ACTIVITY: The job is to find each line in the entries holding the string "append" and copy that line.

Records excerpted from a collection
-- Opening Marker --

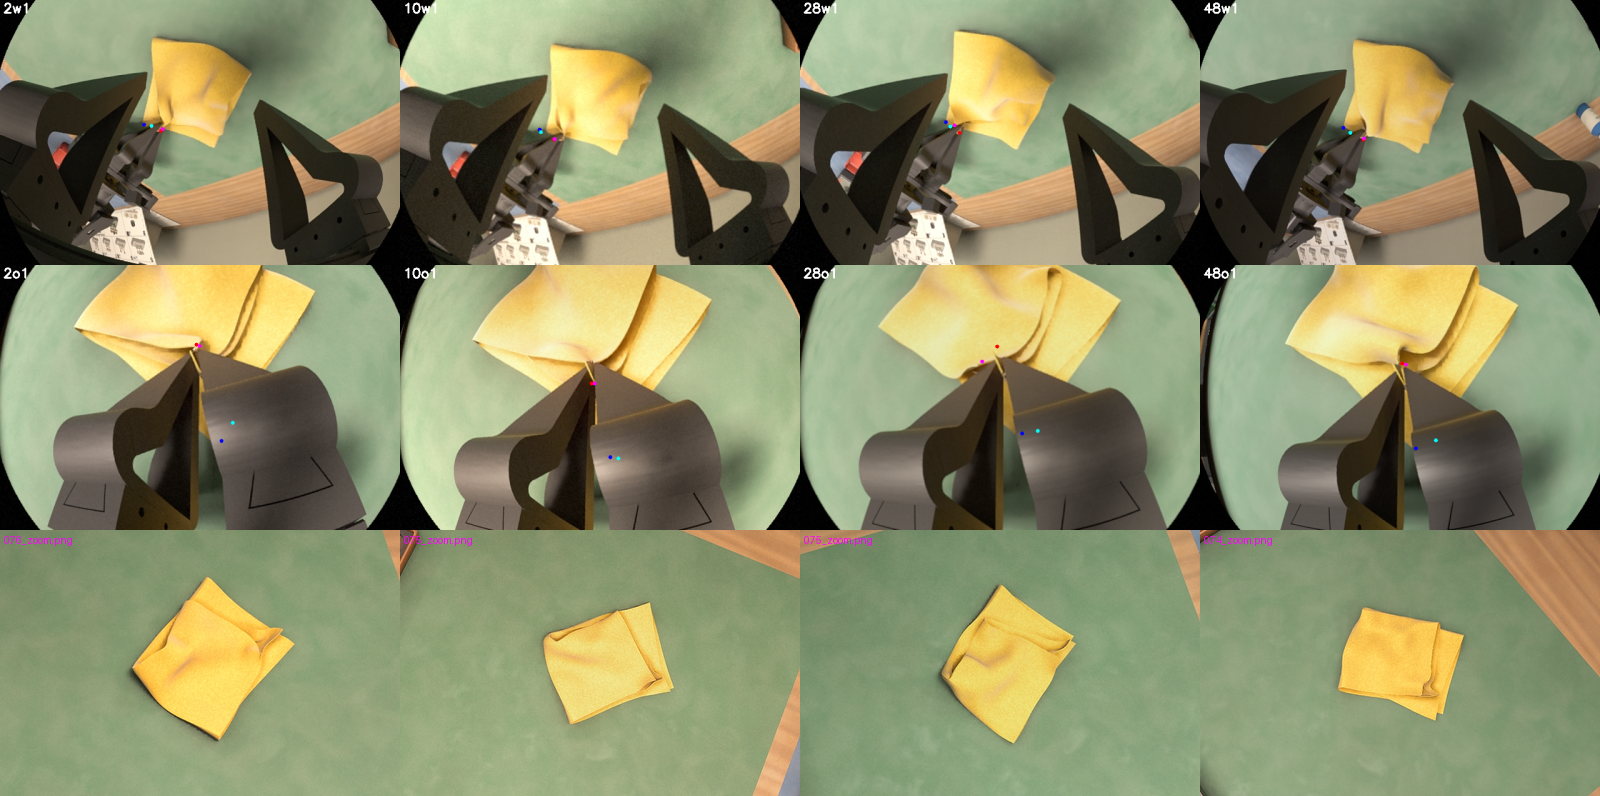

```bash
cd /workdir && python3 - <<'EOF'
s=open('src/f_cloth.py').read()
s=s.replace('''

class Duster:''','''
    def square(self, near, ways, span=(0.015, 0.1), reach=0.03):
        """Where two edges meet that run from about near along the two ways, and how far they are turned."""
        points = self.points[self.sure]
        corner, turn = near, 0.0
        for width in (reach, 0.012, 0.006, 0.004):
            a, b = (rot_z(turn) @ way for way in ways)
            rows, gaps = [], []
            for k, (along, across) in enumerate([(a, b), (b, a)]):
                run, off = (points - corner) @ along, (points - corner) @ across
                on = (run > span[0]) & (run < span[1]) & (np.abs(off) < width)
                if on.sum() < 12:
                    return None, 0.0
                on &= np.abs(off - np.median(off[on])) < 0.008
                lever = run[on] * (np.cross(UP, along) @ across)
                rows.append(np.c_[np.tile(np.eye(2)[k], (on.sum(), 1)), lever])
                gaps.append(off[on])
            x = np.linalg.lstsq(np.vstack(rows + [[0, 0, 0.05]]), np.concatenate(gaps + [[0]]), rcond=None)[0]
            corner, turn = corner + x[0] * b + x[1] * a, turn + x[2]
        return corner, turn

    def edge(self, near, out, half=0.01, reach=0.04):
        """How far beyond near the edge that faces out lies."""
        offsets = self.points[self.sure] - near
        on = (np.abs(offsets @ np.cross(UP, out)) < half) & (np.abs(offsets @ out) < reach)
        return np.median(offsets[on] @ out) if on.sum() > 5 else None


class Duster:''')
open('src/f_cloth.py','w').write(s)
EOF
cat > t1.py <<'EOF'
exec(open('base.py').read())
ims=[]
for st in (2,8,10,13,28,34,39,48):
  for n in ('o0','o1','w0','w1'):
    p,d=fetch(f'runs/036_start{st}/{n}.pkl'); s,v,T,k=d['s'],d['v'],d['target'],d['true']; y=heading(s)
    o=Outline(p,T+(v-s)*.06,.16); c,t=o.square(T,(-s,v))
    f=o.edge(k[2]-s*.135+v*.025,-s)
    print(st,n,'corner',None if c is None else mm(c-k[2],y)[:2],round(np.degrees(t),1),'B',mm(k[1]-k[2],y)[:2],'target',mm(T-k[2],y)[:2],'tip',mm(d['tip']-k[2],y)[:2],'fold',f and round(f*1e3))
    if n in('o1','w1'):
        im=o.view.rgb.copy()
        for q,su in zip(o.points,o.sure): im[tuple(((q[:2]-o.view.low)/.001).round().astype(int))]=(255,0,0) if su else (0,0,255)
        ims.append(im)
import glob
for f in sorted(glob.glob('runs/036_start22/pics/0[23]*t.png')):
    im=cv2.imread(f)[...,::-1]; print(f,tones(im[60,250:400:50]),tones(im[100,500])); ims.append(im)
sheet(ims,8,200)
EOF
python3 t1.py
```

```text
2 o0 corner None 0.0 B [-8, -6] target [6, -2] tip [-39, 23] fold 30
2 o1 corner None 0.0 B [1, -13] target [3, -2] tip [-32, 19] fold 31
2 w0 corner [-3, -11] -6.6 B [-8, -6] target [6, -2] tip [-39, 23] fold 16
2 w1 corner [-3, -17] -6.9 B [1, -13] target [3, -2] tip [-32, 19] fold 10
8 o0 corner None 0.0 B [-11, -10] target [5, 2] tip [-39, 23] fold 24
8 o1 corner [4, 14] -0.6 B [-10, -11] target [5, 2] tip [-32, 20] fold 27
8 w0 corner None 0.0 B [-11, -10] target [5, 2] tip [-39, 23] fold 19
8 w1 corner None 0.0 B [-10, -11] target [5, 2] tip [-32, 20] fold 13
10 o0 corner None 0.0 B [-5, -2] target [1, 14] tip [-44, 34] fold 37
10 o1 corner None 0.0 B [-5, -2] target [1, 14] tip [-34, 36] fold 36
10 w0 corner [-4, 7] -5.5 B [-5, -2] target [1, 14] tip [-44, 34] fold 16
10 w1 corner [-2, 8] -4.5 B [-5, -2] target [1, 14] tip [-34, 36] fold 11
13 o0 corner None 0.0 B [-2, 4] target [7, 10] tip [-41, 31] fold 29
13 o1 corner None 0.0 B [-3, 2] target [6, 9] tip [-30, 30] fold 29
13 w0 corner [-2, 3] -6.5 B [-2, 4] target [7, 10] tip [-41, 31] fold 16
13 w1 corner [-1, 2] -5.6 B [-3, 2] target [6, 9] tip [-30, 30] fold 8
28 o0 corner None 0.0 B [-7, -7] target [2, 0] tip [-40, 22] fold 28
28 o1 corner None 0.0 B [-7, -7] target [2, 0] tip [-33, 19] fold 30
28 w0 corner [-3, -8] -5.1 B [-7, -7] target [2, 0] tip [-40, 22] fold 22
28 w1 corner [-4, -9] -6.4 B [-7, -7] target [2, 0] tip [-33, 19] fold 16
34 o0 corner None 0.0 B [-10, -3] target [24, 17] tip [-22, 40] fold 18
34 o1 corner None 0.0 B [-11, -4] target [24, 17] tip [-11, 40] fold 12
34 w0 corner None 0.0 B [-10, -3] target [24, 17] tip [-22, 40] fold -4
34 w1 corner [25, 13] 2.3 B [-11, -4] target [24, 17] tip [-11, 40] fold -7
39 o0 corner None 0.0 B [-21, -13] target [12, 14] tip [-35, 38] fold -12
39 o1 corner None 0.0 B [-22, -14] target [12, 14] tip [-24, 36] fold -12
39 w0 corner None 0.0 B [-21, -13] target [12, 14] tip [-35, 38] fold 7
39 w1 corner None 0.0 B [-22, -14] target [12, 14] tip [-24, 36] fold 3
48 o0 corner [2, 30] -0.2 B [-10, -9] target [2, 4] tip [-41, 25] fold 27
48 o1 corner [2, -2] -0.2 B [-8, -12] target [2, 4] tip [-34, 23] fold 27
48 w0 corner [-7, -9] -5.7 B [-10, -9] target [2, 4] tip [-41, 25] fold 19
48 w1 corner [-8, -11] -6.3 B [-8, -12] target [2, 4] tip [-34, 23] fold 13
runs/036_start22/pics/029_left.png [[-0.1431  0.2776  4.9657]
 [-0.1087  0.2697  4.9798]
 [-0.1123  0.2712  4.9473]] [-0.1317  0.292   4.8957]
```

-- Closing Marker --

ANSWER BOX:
                rows.append(np.c_[np.tile(np.eye(2)[k], (on.sum(), 1)), lever])
                gaps.append(off[on])
        ims.append(im)
    im=cv2.imread(f)[...,::-1]; print(f,tones(im[60,250:400:50]),tones(im[100,500])); ims.append(im)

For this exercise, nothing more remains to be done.